How Shakespearean was Shakespeare?
In this investigative follow-up to The Map Thief (2014), journalist Blanding dives into the ongoing debates over the authorship of Shakespeare’s plays with a lively profile of freelance writer Dennis McCarthy, who has mounted considerable evidence that Shakespeare drew heavily on the works of English translator, lawyer, diplomat, and writer Thomas North (1535-1604). The son of Edward North, a prominent courtier who rose in stature and wealth during the reigns of Henry VIII, his daughter Mary, and finally Elizabeth, Thomas kept a detailed journal during travels with his father and enjoyed a privileged view of aristocracy. With McCarthy, Blanding traced Thomas’ footsteps in England, France, and Italy, research that informs his brisk recounting of North’s life and turbulent times.
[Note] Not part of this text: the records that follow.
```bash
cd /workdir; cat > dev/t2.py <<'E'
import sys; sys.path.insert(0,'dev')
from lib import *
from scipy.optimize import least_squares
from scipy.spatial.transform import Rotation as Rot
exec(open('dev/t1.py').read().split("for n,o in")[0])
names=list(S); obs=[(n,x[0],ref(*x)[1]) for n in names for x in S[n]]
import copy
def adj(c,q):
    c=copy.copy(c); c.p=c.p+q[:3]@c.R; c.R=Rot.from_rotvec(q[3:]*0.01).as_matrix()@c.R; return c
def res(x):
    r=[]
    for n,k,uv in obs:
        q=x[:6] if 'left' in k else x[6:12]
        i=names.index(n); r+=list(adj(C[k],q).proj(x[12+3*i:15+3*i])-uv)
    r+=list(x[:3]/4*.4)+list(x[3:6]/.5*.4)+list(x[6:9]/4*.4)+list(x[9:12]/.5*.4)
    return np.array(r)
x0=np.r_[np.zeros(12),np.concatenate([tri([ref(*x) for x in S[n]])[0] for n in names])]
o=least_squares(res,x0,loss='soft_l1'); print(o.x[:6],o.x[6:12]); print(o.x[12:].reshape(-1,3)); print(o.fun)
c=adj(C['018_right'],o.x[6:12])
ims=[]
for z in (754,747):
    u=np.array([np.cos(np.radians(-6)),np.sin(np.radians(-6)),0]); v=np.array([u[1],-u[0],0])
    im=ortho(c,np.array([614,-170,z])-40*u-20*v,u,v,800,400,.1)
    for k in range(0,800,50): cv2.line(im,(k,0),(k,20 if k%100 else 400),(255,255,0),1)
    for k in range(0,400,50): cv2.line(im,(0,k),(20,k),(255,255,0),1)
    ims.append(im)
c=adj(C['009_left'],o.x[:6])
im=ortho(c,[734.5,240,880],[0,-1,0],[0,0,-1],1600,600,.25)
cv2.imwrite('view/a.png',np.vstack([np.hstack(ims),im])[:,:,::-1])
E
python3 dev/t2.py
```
Unlike some who claim that another person—Francis Bacon, perhaps, or Edward de Vere, the Earl of Oxford—was the real author of Shakespeare’s plays; and unlike others who argue that Shakespeare likely collaborated with multiple co-writers, McCarthy told Blanding that “he believed the Bard of Avon wrote every word attributed to him during his lifetime.” He also believed, however, that Shakespeare—who never traveled in Europe and had no connection to court life—needed to rely on sources. Even Mark Twain questioned how Shakespeare “mastered the nuances of a lawyer, a courtier, and a soldier” without experiencing those roles. While scholars agree that historical chronicles by Holinshed and Hall provided much material, McCarthy claims that Shakespeare lifted plots, characters, and even phrasing from North. Using plagiarism detection software and referring to the huge database Early English Books Online, McCarthy has concluded that correspondences between Shakespeare and North are indisputable. Not surprisingly, McCarthy’s arguments have not been welcomed by Shakespearean scholars; too many, he asserts, are invested in the image of Shakespeare as a solitary genius. Readers who peruse his lengthy appendix, offering parallel excerpts from North and Shakespeare, can come to their own conclusions.
An entertaining look at a literary iconoclast.